17. The centrifuge system of claim 2, wherein a height in the axial direction of at least one of the flow defining layers is different from a height of at least one of the contaminant retention layers.

18. The centrifuge system of claim 1, wherein the rotary motion source comprises at least one of opposing jets, a gearbox, a transmission, a fly wheel, a belt system, and a motor.

19. A filter for use in a centrifuge, the filter comprising:

a first layer adjacent to a second layer, wherein the first and second layers are wound into a roll about a central longitudinal opening, wherein the first layer comprises at least one contaminant retention layer and wherein the second layer comprises at least one flow defining layer;

a top filter surface comprising a first flow face that comprises at least one contaminant retention layer first edge and at least one flow defining layer first edge; and

a bottom filter surface spaced from the top filter surface along a height of the filter, wherein the bottom filter surface comprise a second flow face that comprises at least one contaminant retention layer second edge and at least one flow defining layer second edge;

wherein the at least one contaminant retention layer comprises a flow-promoting portion along at least a portion of its length and between the first and second edges of the at least one contaminant retention layer.
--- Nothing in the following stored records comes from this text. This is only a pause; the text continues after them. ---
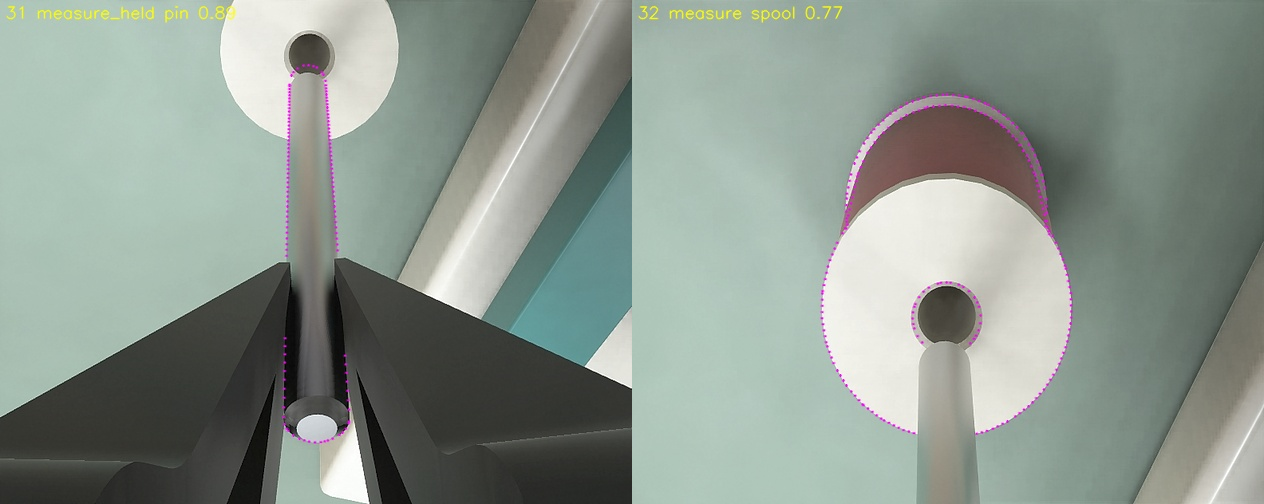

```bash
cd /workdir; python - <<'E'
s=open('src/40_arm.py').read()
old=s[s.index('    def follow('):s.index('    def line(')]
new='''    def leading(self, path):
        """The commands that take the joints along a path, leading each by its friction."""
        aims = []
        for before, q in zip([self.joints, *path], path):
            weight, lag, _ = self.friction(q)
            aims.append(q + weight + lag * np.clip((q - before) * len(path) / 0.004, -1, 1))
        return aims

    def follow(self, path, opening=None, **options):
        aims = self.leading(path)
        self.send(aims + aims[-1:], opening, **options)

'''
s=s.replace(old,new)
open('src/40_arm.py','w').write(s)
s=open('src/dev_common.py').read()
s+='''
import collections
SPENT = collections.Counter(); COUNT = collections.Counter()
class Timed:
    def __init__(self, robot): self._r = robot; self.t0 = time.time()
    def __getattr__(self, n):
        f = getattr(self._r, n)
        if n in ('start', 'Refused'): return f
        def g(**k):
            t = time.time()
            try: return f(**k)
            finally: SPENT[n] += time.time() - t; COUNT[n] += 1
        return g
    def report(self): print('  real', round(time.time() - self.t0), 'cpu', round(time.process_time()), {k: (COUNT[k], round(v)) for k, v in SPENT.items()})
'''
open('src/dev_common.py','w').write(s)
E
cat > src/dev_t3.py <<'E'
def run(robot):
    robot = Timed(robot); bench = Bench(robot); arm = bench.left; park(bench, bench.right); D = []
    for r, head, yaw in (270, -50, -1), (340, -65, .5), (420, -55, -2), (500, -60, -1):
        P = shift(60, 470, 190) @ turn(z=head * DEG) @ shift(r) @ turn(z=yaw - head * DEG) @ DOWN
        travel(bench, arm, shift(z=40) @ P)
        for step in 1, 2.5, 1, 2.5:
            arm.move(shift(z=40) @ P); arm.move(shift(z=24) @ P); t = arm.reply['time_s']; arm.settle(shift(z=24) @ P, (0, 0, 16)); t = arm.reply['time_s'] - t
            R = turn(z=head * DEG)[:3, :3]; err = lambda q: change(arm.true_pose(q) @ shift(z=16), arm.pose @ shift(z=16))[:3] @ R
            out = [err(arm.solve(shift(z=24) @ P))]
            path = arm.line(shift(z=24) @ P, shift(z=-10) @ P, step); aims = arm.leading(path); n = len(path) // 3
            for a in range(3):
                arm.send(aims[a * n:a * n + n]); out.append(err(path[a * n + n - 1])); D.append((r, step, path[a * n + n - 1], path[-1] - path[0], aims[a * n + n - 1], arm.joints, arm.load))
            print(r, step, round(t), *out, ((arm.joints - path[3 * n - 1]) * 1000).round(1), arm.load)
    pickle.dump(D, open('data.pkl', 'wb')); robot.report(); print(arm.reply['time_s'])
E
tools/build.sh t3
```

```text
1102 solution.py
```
20. A filter for use in a centrifuge, the filter comprising:

a first layer adjacent to a second layer, wherein the first and second layers are wound into a roll about a central longitudinal opening, wherein the first layer comprises at least one contaminant retention layer and wherein the second layer comprises at least one flow defining layer, and wherein the at least one contaminant retention layer comprises a flow-promoting portion along at least a portion of its length and between the first and second edges of the at least one contaminant retention layer;

a top filter surface comprising a first flow face that comprises at least one contaminant retention layer first edge and at least one flow defining layer first edge;

a bottom filter surface spaced from the top filter surface along a height of the filter, wherein the bottom filter surface comprise a second flow face that comprises at least one contaminant retention layer second edge and at least one flow defining layer second edge;

a first side of the flow-promoting portion comprising a third flow face; and

a second side of the flow-promoting portion comprising a fourth flow face.